Race days, especially destination race days, are runs that are completely out of your control. The date, time, location are set in stone. The weather is unpredictable. The course is new to you, and in some instances nothing you could prepare for. . . a little like life?
That’s the challenge.
And challenged, I was. The race started off crowded but beautifully. I was running a Disney Half Marathon!! The first few miles were easy. It was humid, warmer than anticipated and the fog limited visibility but I was still in the zone. The crowds prevented me from setting my usual pace, but with injuries I wondered if that wasn’t a godsend.
As we approached the first massive ascent, however, I could feel my bad knee (snowboarding injury from years ago) inflame and my recent injury from the fall was becoming quite noticeable. Still, I pushed through and mile two quickly became mile four. Approaching Magic Kingdom filled me with excitement and anticipation of seeing the castle, running the park before opening and all of the magic that awaited.

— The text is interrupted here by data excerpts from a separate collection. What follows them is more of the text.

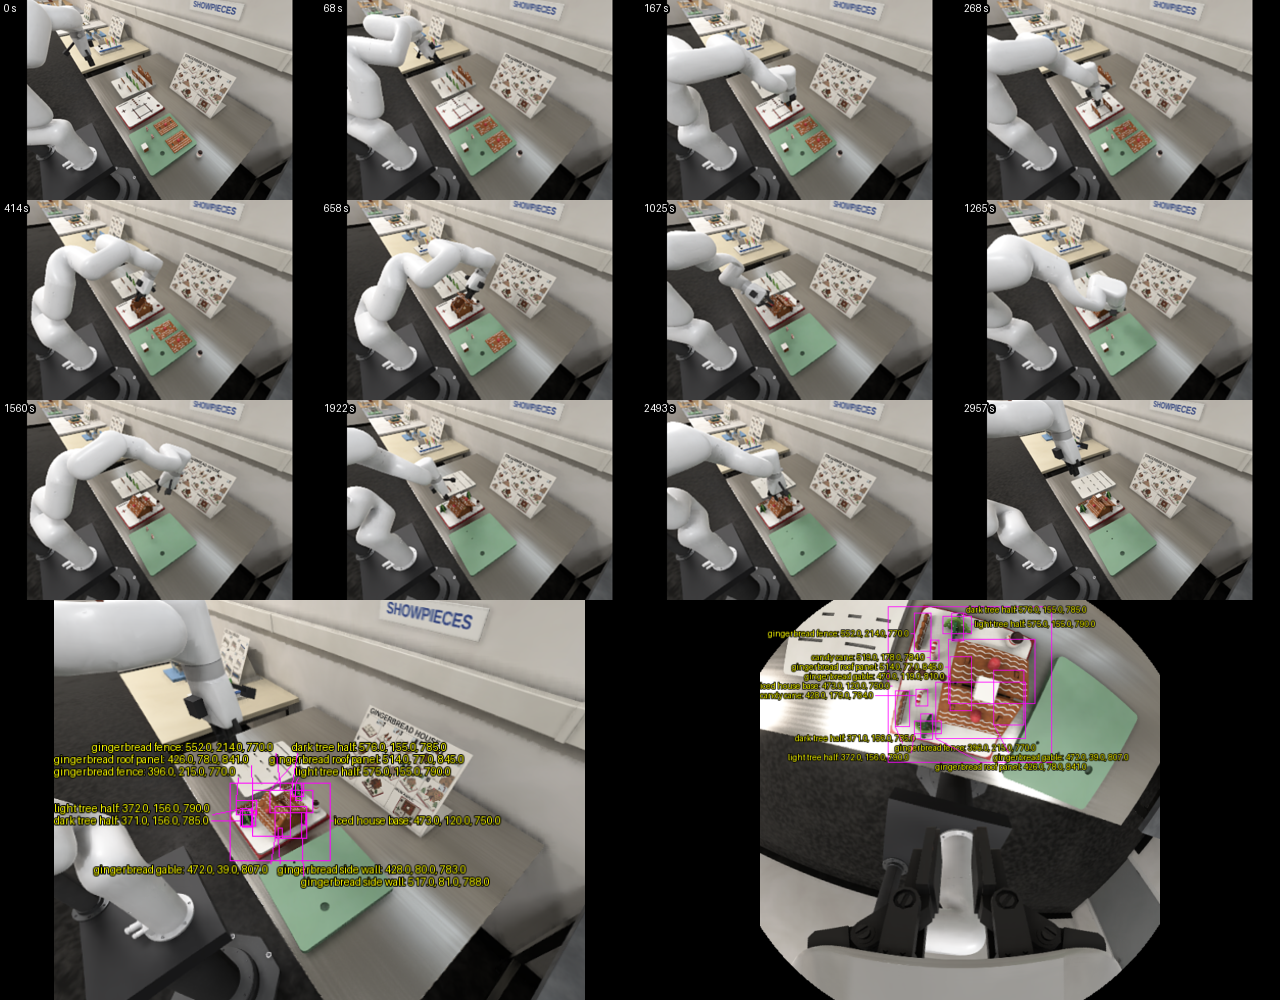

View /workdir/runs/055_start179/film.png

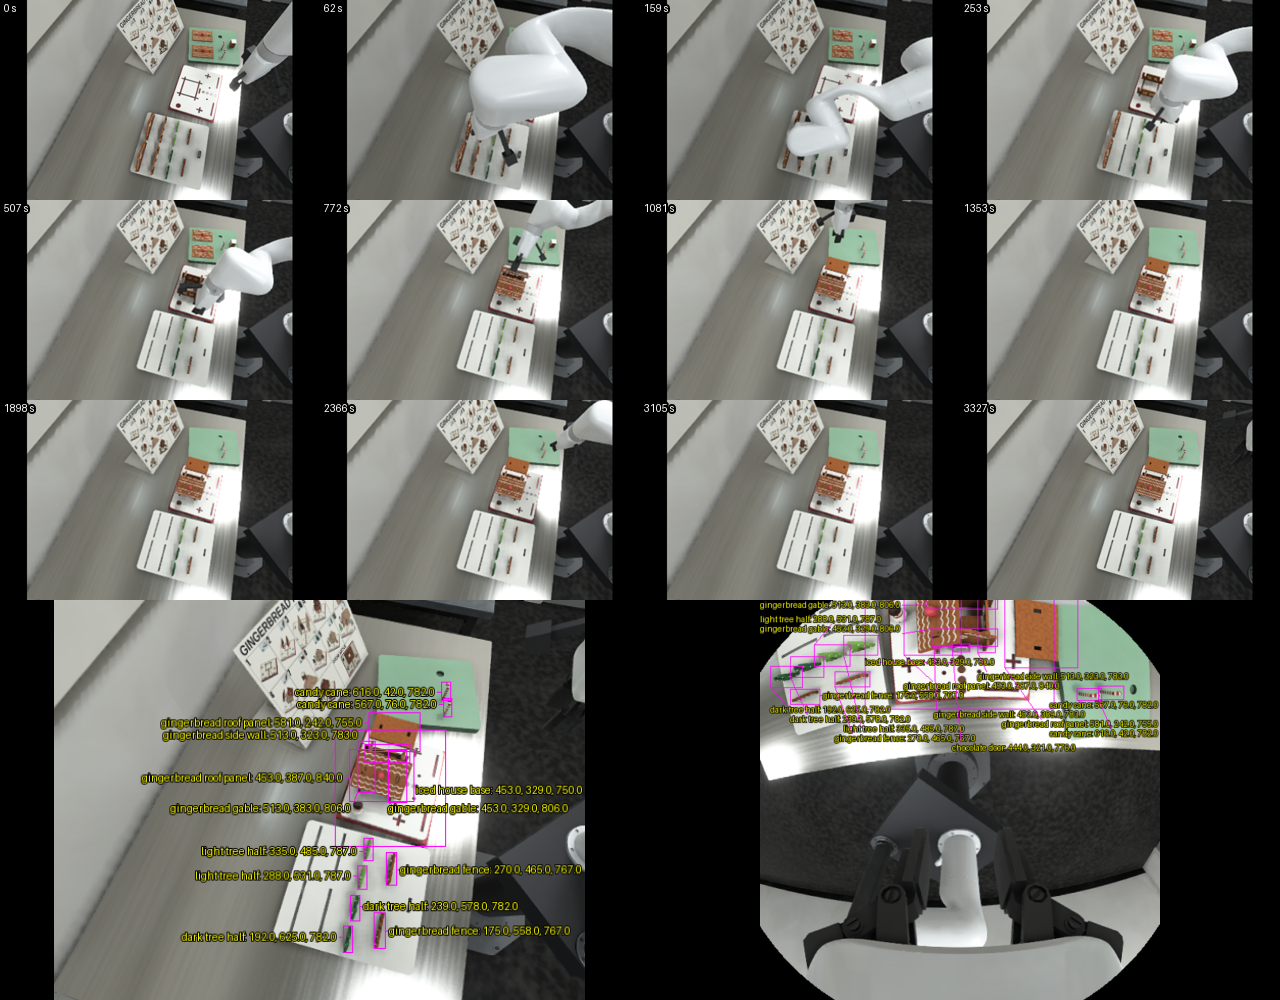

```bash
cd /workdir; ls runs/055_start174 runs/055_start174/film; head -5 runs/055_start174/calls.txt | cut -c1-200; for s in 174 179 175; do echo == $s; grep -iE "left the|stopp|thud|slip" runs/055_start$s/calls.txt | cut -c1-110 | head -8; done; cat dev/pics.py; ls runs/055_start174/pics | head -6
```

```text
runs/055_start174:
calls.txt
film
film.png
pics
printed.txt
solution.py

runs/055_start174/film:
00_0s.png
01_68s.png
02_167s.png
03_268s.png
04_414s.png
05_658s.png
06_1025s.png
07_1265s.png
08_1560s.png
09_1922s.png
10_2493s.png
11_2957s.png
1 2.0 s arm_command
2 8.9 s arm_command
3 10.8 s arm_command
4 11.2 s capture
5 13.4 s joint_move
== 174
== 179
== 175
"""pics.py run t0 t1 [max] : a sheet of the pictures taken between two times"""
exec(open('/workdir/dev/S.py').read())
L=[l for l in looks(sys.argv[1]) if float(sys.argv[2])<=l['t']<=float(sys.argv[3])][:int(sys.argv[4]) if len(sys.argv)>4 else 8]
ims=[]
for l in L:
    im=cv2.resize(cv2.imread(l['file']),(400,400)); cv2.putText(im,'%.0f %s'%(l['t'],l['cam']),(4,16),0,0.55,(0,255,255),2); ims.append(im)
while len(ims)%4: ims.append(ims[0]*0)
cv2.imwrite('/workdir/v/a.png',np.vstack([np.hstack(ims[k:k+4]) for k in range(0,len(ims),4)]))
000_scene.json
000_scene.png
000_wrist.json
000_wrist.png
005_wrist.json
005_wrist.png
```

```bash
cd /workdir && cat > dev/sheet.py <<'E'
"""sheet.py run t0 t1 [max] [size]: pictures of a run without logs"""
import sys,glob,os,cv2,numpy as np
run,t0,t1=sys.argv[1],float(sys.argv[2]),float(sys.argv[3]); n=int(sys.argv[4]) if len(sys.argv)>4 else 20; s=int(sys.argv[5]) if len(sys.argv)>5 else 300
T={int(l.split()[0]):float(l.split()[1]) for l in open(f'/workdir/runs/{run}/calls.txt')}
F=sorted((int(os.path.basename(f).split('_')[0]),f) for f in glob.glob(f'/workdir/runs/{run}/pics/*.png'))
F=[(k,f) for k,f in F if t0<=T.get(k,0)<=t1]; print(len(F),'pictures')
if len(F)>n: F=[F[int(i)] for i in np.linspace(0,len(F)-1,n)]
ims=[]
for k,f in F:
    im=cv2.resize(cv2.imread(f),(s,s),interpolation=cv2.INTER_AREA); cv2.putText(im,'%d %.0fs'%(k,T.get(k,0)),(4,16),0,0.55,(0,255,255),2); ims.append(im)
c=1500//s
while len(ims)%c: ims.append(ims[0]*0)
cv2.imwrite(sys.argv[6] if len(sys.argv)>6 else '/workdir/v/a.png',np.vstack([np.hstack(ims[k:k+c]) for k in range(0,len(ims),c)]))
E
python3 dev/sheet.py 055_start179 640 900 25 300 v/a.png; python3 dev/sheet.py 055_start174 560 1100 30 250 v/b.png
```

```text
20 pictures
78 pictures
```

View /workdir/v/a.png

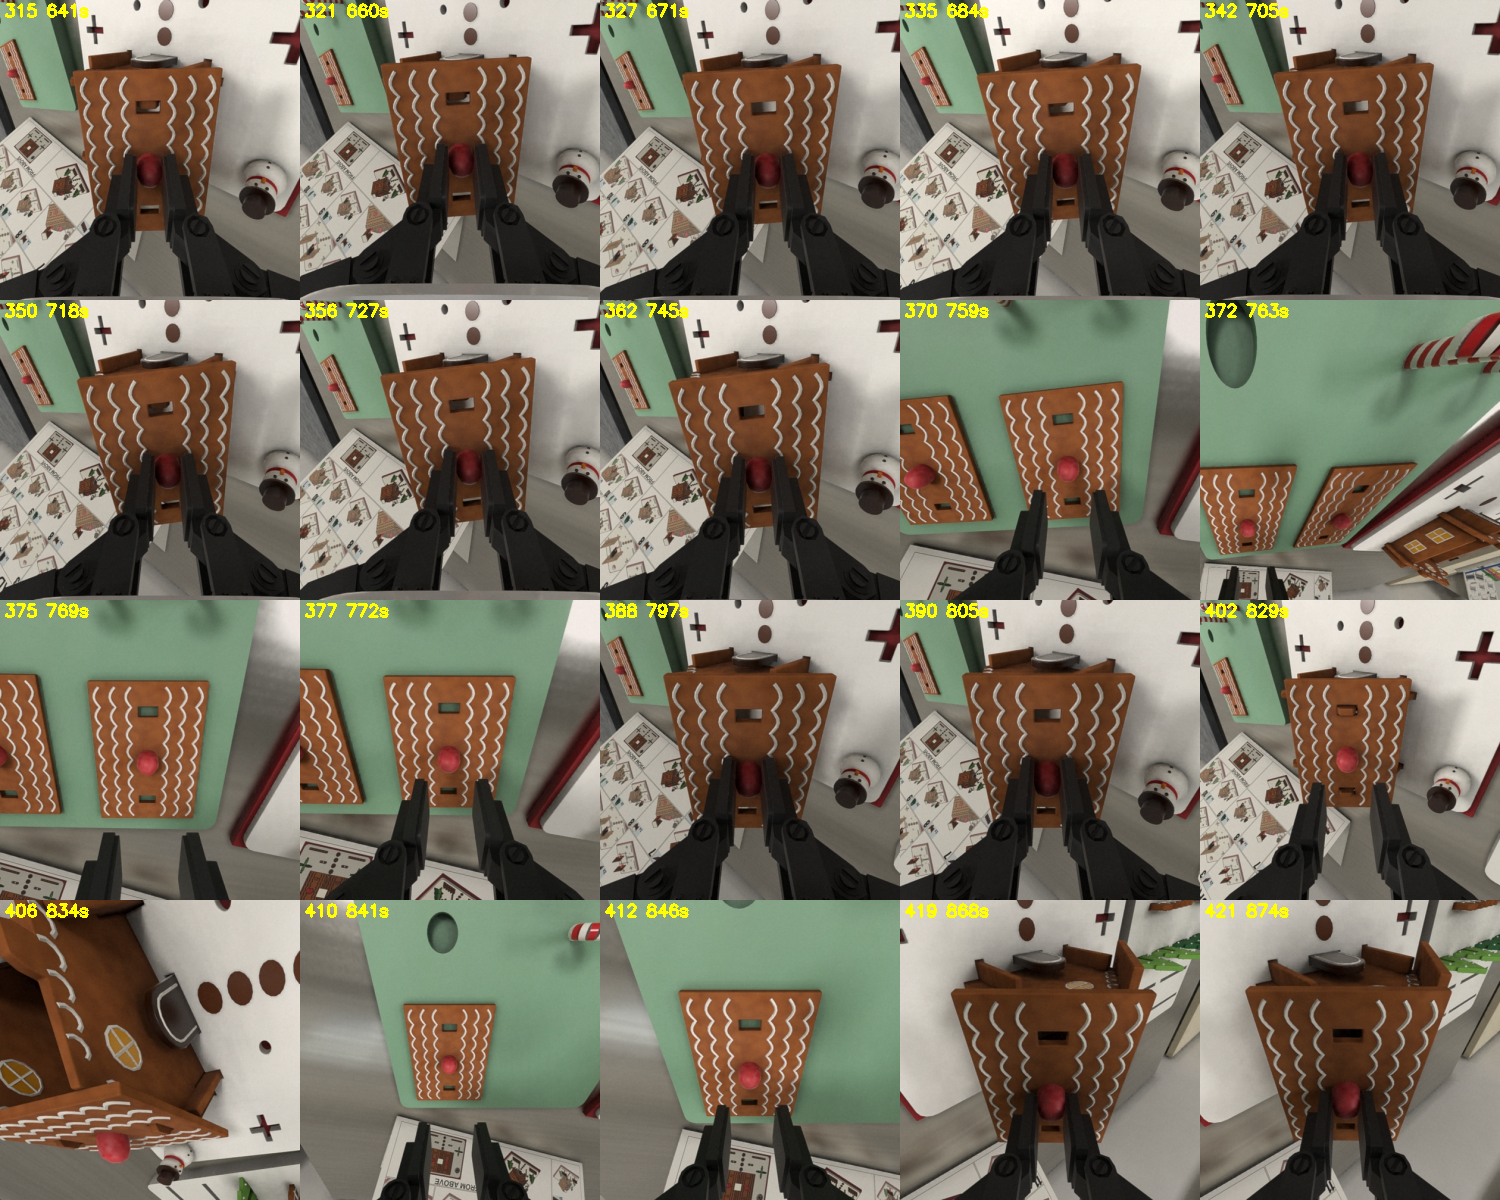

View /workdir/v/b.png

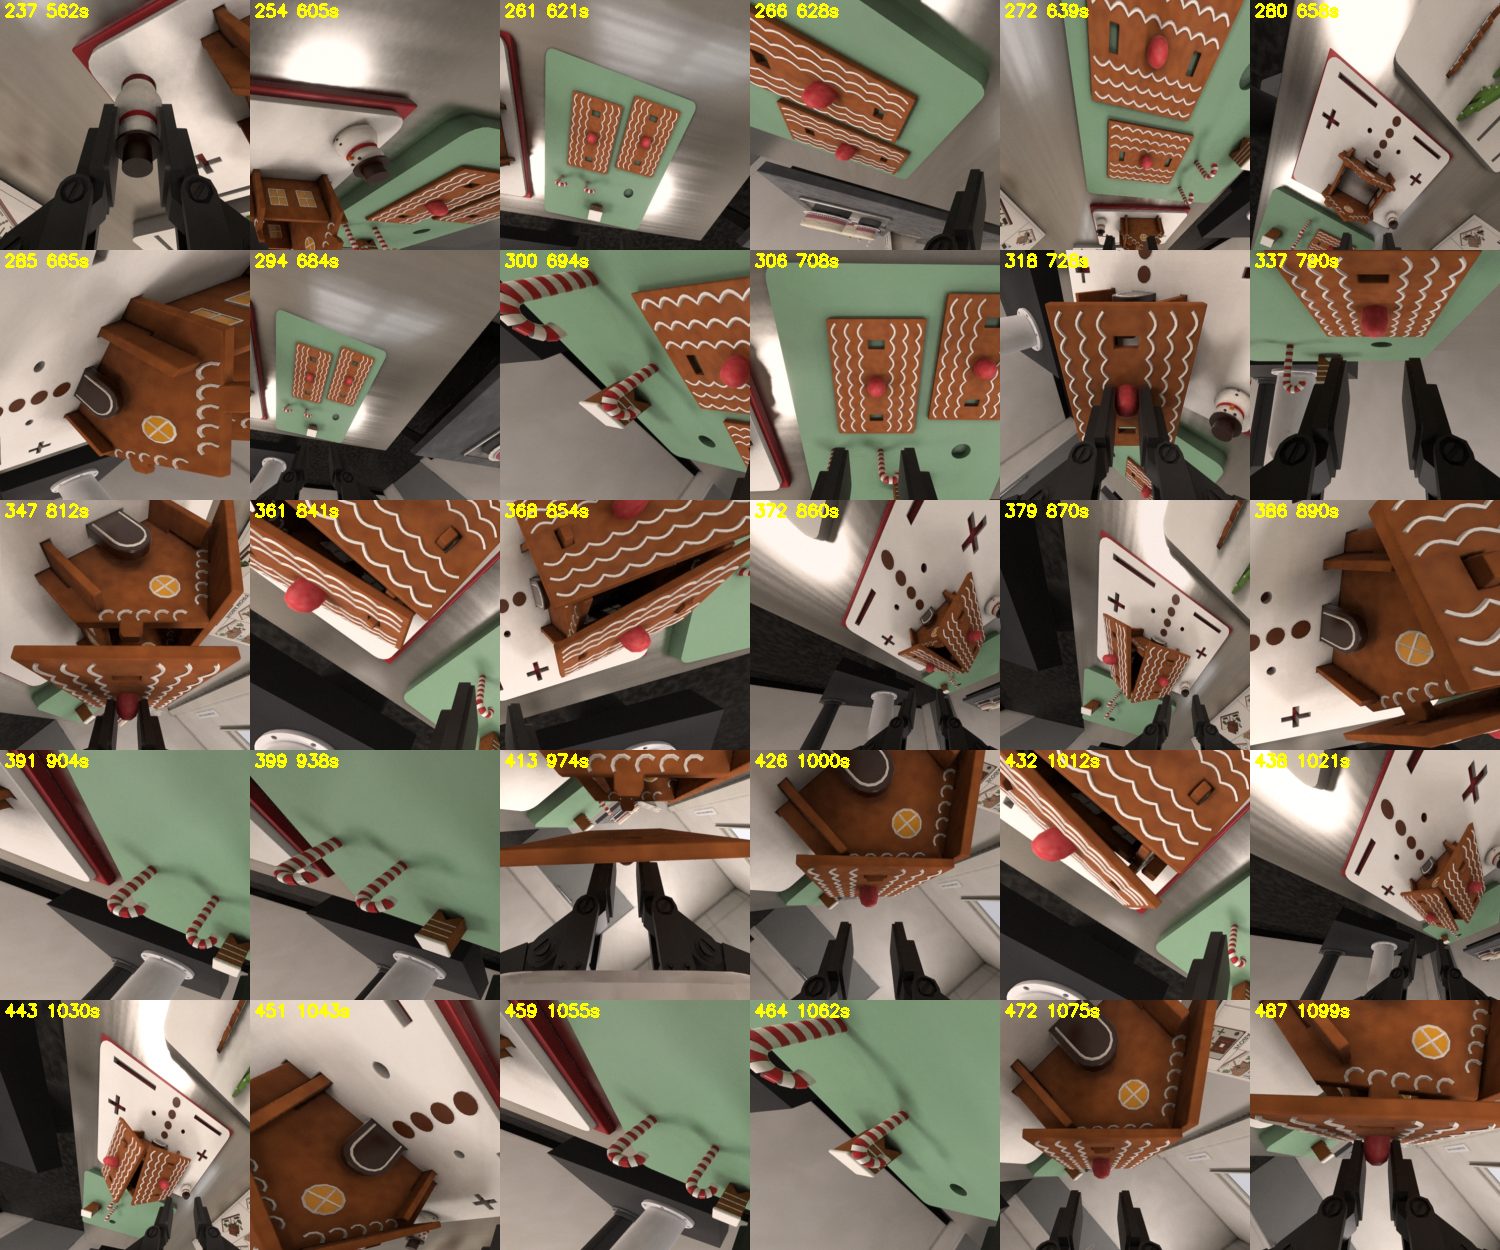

Before setting my eyes on the caste, however, I had to first conquer a dreaded, steep and lengthy underpass that I feared would be on the course. Steep descents are my achilles heel in running because of my bad knee and as most of my fellow runners gained speed on descent, this was when I had to slow my pace to protect my knee. Relief came inside the level ground of the tunnel but as we ascended out again I could feel my knee, my fresh injury and encroaching doubt about finishing my half with a personal best time.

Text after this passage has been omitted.